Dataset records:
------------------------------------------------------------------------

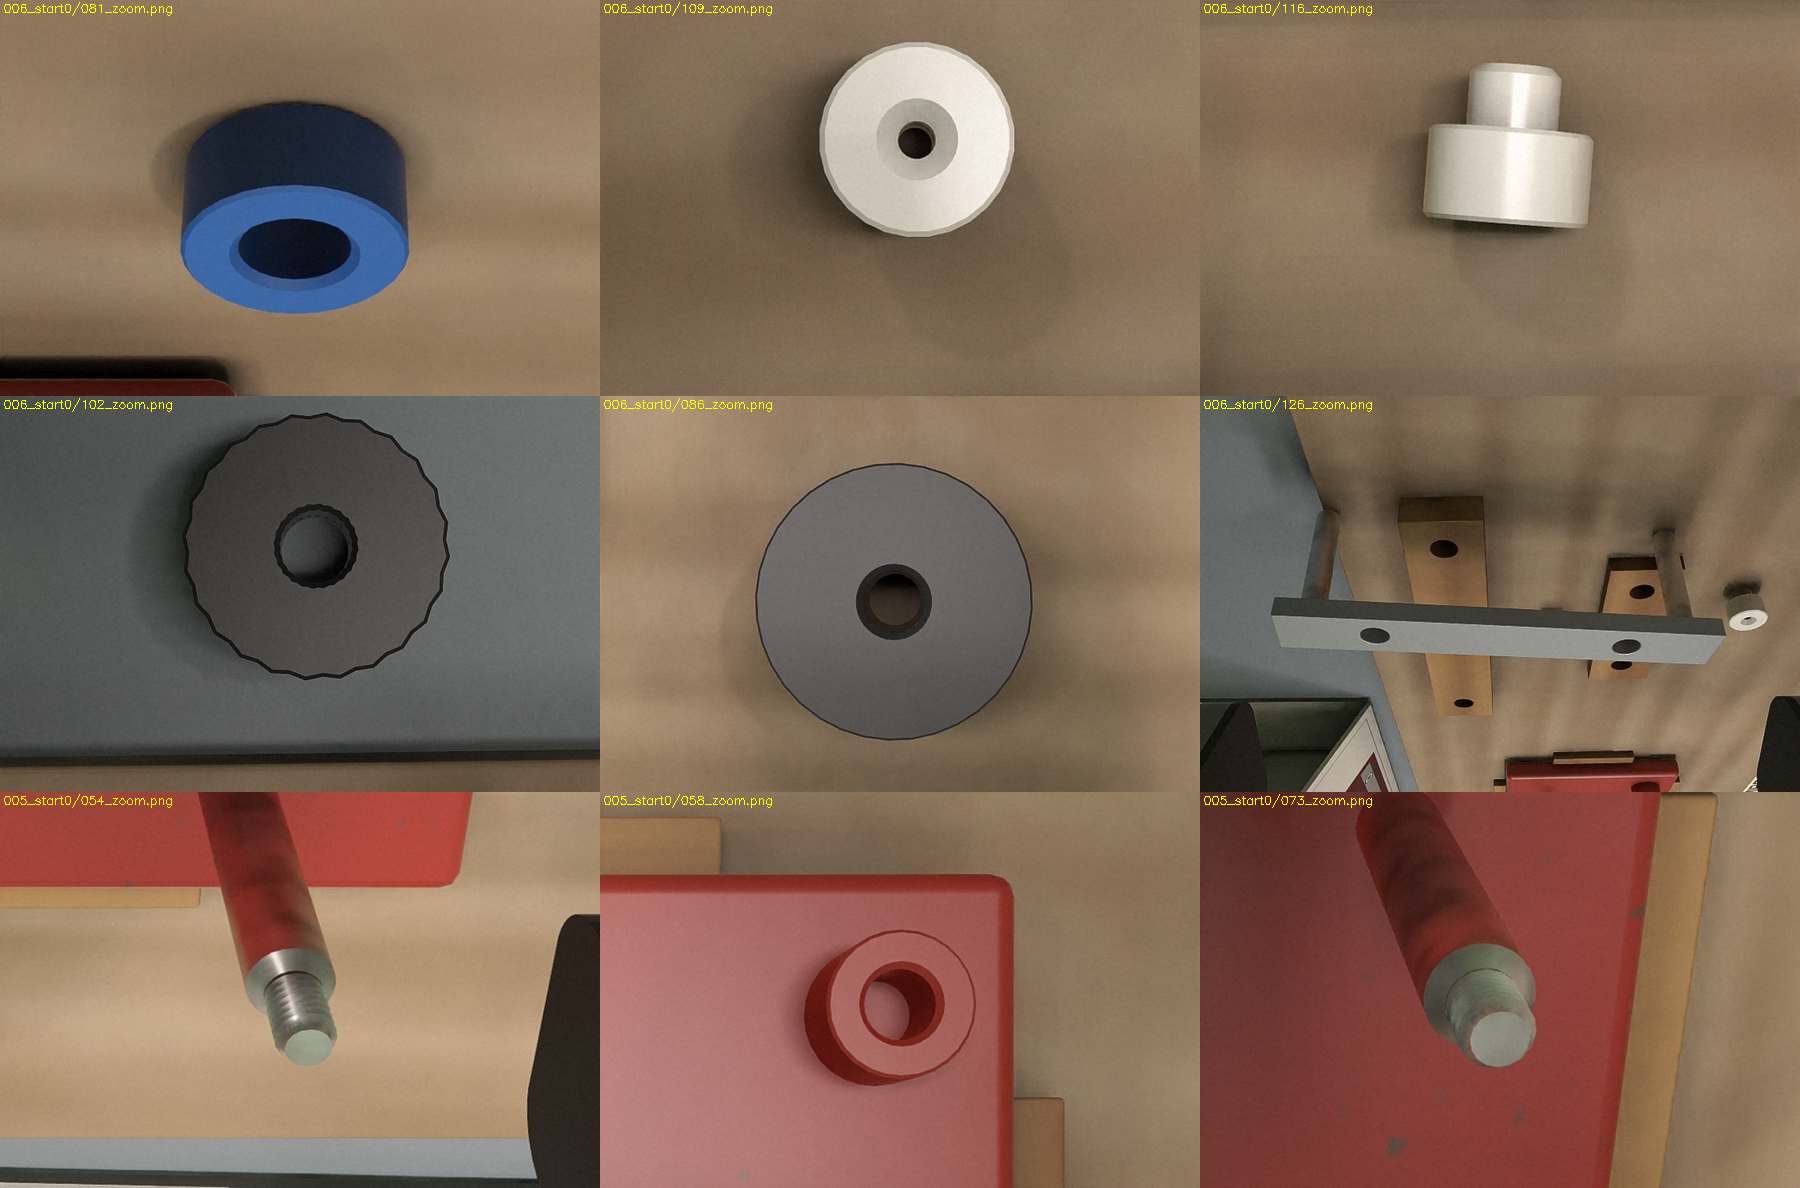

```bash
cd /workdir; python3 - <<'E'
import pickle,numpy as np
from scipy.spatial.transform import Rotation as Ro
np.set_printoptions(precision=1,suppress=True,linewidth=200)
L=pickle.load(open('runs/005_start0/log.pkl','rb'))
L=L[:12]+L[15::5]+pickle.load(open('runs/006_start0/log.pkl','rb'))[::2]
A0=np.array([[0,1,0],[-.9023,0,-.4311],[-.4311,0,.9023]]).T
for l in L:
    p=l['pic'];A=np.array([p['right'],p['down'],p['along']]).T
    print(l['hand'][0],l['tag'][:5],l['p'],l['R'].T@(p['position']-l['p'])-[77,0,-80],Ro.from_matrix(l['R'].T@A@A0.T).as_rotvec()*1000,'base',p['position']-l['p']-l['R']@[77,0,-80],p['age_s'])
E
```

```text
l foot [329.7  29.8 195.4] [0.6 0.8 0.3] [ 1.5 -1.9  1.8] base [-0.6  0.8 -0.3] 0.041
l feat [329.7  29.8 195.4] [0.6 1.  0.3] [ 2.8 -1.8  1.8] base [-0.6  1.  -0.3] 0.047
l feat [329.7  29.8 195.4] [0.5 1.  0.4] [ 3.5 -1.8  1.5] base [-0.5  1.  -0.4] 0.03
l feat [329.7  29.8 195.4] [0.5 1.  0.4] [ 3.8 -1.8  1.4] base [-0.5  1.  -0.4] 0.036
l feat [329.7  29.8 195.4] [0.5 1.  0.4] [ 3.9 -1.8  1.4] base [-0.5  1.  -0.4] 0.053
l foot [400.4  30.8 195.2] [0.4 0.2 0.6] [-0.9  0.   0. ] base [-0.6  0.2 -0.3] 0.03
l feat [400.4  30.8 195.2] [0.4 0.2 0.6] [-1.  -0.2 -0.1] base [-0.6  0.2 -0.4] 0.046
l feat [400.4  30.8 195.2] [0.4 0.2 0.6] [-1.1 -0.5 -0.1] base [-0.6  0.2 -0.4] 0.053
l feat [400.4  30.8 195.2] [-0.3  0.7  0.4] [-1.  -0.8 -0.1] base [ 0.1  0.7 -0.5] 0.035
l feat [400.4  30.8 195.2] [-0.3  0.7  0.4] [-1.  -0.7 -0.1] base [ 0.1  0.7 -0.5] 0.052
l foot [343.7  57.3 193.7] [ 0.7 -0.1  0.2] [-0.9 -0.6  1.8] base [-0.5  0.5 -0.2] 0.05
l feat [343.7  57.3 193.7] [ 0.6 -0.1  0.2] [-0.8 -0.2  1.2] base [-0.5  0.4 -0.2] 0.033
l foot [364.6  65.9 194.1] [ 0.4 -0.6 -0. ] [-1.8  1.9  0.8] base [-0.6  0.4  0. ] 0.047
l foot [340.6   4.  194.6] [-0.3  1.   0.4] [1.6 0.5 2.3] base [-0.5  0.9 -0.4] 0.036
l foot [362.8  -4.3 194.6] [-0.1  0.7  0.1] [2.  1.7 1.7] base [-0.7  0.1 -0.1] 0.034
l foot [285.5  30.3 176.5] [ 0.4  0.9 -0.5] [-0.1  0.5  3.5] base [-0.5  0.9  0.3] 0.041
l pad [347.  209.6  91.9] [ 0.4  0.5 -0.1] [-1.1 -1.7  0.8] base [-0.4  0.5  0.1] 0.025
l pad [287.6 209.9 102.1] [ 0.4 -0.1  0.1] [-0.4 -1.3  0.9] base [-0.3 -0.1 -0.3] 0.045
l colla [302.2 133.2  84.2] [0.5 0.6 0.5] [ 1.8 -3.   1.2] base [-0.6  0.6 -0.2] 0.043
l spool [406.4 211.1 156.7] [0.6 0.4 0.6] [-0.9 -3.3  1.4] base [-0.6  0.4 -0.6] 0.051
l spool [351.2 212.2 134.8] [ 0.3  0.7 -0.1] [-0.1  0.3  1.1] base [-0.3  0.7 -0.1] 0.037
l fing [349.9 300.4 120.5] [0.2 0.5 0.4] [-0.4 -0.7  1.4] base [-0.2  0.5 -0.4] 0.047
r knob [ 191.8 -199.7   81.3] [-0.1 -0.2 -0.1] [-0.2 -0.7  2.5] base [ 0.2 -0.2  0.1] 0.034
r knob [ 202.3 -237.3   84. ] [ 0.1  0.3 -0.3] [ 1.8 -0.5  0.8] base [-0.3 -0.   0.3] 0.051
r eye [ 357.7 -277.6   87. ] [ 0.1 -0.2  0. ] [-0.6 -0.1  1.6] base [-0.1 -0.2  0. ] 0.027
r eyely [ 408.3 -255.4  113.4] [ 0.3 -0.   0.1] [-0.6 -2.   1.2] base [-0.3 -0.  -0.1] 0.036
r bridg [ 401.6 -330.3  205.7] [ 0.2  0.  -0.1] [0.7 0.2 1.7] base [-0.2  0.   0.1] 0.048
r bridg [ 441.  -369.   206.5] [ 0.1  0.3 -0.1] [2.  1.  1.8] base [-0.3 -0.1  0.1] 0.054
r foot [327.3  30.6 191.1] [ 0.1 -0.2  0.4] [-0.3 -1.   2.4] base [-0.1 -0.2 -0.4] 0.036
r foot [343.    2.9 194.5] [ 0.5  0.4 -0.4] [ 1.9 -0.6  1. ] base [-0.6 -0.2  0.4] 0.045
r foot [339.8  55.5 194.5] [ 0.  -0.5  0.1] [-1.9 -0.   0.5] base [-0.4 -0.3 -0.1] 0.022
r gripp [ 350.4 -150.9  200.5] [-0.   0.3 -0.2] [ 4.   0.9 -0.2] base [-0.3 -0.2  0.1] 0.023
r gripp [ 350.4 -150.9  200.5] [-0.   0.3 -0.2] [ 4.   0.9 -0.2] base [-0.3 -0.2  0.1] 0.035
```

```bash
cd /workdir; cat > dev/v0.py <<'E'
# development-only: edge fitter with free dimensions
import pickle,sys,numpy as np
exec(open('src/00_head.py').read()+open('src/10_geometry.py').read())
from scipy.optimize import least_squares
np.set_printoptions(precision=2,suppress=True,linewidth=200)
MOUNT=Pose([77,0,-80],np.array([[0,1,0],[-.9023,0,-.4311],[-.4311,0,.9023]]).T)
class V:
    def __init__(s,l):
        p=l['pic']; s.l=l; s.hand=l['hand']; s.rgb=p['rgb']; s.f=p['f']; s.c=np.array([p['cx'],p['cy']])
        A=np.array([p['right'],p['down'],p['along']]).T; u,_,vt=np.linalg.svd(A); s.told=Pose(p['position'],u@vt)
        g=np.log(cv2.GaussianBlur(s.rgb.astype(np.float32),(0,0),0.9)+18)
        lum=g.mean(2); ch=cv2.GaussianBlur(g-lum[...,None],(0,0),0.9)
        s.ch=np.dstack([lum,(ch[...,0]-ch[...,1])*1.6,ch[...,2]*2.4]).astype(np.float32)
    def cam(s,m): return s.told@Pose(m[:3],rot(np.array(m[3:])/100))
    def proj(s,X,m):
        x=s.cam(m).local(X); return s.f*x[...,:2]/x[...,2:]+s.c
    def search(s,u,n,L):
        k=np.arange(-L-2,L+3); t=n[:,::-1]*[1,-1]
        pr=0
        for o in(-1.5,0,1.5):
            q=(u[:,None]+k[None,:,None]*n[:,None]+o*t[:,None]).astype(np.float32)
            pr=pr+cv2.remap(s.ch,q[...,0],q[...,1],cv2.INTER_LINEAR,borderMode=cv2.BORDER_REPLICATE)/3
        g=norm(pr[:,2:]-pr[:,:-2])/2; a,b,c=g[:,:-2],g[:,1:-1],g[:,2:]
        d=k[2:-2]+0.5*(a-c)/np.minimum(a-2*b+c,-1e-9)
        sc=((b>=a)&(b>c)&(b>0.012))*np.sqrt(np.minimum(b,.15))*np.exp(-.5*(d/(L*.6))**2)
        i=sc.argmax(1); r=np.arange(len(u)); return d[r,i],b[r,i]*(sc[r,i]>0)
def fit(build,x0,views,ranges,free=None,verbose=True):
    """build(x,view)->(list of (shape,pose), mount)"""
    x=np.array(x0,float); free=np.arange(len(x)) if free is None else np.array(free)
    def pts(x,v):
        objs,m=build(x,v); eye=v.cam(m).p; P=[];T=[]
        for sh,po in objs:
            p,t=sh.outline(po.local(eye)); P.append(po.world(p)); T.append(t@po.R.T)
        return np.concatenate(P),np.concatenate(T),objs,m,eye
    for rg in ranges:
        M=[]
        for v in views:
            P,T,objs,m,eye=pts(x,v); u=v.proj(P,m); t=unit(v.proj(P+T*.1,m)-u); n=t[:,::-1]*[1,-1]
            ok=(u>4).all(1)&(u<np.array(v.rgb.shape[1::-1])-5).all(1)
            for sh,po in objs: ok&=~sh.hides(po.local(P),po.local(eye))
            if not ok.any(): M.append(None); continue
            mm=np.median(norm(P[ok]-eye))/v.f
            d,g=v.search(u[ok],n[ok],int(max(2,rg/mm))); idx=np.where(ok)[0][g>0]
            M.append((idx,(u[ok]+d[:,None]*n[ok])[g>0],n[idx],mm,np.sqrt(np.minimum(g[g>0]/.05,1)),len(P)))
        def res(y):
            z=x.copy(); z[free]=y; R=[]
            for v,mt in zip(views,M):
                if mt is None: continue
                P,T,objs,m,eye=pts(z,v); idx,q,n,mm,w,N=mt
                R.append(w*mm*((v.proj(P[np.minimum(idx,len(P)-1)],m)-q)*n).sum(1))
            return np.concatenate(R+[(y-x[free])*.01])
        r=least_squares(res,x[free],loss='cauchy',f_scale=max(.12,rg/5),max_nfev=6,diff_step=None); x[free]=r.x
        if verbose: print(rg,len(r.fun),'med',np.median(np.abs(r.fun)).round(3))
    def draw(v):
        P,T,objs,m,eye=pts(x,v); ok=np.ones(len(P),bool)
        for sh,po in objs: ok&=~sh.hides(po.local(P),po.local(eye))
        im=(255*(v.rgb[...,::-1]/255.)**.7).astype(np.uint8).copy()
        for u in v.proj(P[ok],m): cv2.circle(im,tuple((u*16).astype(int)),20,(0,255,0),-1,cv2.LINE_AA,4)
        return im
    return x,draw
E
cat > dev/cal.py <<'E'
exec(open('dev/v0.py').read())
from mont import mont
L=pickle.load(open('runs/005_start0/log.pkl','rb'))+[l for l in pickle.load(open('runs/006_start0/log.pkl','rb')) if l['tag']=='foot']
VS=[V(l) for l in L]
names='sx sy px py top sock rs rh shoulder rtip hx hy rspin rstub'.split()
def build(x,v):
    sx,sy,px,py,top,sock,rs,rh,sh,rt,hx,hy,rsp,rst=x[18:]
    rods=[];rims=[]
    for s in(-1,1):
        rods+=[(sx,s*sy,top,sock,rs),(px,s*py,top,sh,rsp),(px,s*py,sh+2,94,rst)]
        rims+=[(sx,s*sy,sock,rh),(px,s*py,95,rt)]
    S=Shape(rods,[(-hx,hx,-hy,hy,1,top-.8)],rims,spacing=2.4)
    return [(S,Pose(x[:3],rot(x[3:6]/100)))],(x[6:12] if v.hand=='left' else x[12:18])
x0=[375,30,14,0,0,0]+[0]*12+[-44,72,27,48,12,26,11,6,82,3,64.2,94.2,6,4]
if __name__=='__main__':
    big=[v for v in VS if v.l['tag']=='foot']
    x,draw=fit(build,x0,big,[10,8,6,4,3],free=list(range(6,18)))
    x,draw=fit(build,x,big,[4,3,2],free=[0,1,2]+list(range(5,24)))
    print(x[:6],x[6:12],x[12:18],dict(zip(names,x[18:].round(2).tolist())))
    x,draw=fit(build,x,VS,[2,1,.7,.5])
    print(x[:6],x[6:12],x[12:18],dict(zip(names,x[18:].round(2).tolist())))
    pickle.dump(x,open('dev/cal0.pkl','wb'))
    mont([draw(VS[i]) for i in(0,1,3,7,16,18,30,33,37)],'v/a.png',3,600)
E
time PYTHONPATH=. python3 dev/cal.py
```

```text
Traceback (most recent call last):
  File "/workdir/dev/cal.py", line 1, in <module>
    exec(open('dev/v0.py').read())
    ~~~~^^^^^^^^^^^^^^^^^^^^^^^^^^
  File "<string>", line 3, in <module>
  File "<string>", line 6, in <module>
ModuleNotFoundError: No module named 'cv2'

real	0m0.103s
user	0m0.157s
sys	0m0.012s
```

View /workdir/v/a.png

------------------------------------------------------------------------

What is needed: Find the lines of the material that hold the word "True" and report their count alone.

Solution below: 3